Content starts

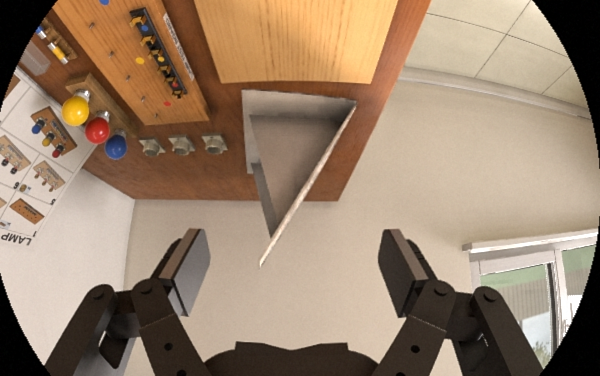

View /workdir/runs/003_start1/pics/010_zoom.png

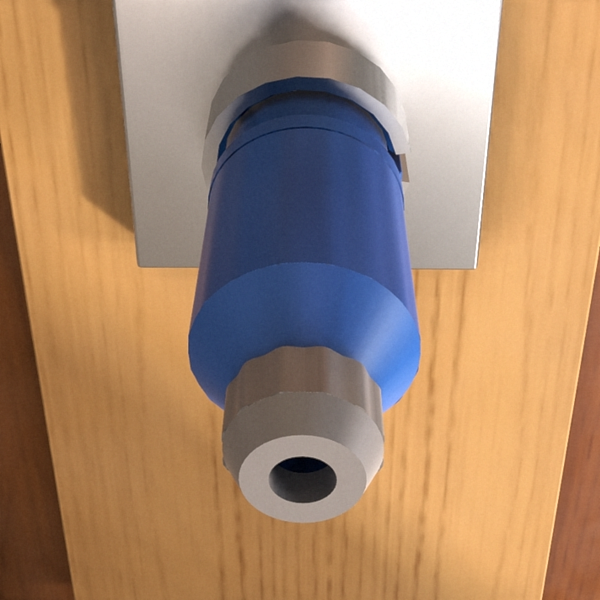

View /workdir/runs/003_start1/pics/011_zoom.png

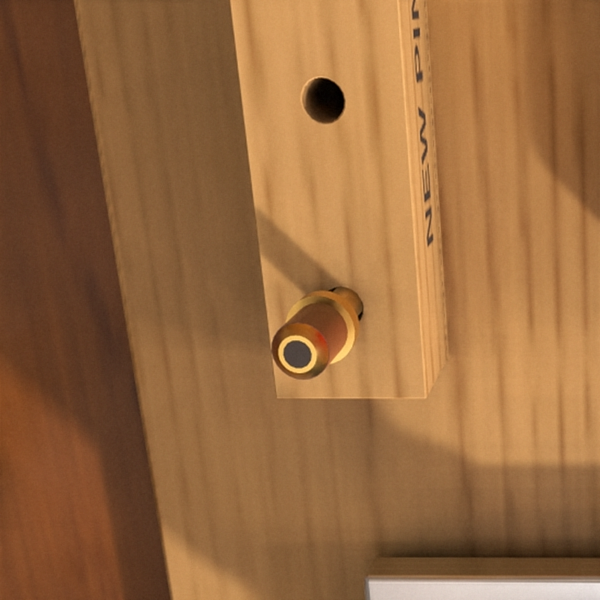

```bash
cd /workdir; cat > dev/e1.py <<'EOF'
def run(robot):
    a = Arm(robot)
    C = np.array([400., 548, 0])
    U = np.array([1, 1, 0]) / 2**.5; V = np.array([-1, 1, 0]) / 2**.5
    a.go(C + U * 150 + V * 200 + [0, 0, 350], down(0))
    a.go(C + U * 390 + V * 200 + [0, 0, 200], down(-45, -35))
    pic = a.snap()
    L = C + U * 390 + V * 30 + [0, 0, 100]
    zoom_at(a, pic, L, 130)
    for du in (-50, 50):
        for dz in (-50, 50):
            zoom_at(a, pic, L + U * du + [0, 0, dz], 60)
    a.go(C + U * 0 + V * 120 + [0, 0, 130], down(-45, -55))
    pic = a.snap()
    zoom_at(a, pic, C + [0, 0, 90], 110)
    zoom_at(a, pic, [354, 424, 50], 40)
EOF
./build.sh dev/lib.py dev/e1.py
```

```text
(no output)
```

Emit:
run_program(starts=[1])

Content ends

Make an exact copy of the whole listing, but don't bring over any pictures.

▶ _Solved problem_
View /workdir/runs/003_start1/pics/010_zoom.png


View /workdir/runs/003_start1/pics/011_zoom.png


```bash
cd /workdir; cat > dev/e1.py <<'EOF'
def run(robot):
    a = Arm(robot)
    C = np.array([400., 548, 0])
    U = np.array([1, 1, 0]) / 2**.5; V = np.array([-1, 1, 0]) / 2**.5
    a.go(C + U * 150 + V * 200 + [0, 0, 350], down(0))
    a.go(C + U * 390 + V * 200 + [0, 0, 200], down(-45, -35))
    pic = a.snap()
    L = C + U * 390 + V * 30 + [0, 0, 100]
    zoom_at(a, pic, L, 130)
    for du in (-50, 50):
        for dz in (-50, 50):
            zoom_at(a, pic, L + U * du + [0, 0, dz], 60)
    a.go(C + U * 0 + V * 120 + [0, 0, 130], down(-45, -55))
    pic = a.snap()
    zoom_at(a, pic, C + [0, 0, 90], 110)
    zoom_at(a, pic, [354, 424, 50], 40)
EOF
./build.sh dev/lib.py dev/e1.py
```

```text
(no output)
```

Emit:
run_program(starts=[1])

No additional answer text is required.